7. Keep Your Bedroom For Sleeping, Not Eating
An analysis published in the journal Sleep Medicine found that keeping a television in the bedroom was associated with shorter total sleep time. It’s not just TV that will prevent you from getting a restorative night’s sleep (which, if you didn’t already know, is one of the essential rules for weight loss); it’s also noshing in bed. When you reserve your bedroom for snoozing, you can train your brain and body to associate slipping under the covers with sleep—making it much easier to catch some ZZZ’s.
8. Eat, Rather Than Drink, Your Calories
Yes, that goes for everything from sodas and alcohol to juice cleanses and bottled teas. That’s because beverages often lack healthy fats and fiber: two satiating nutrients that keep hunger pangs at bay. A study published in the American Journal of Clinical Nutrition found that participants ended up drinking more (and thus consumed a greater number of calories) until they felt satisfied, compared to when they ate solid food.

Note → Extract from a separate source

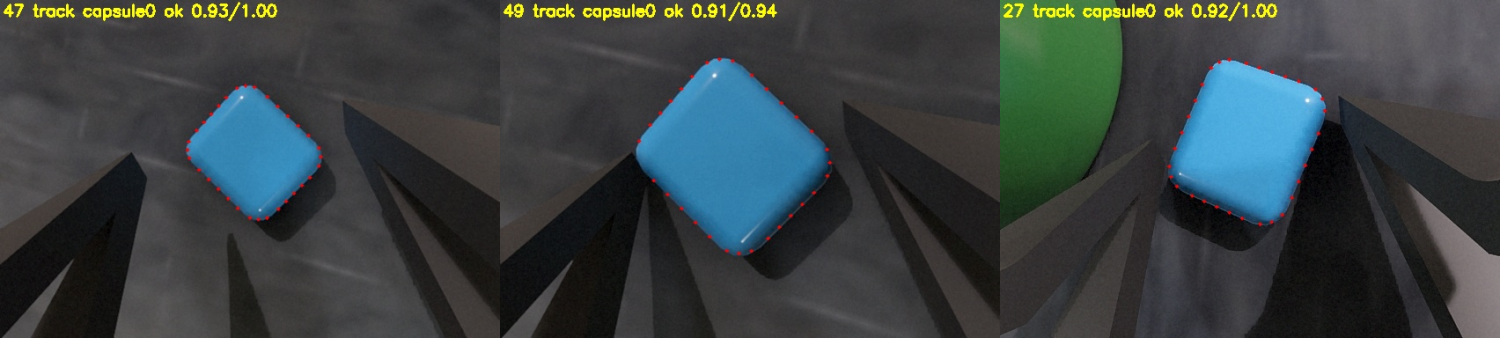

There are a number of factors at play when it comes to satiety, and experts believe that both the sound and the physical act of chewing helps monitor your consumption; they think chewing will even increase satiety better than slurping. So, take a cue from a recent study published in the same journal—which found that thick smoothies made people feel fuller than a thin drink with the same amount of calories—by adding in a generous scoop of Greek yogurt and a sprinkling of crunchy nuts to your protein shakes in the mornings.
9. Make a Habit of Starting With a Salad
Who knew you can fend off calories with more calories? Cornell University researchers found that pre-loading your meals with salads can actually help your body keep its blood glucose levels more even-keeled. That means you’ll not only stay fuller longer, but you’ll also save your body from an inflammation-inducing spike in blood sugar.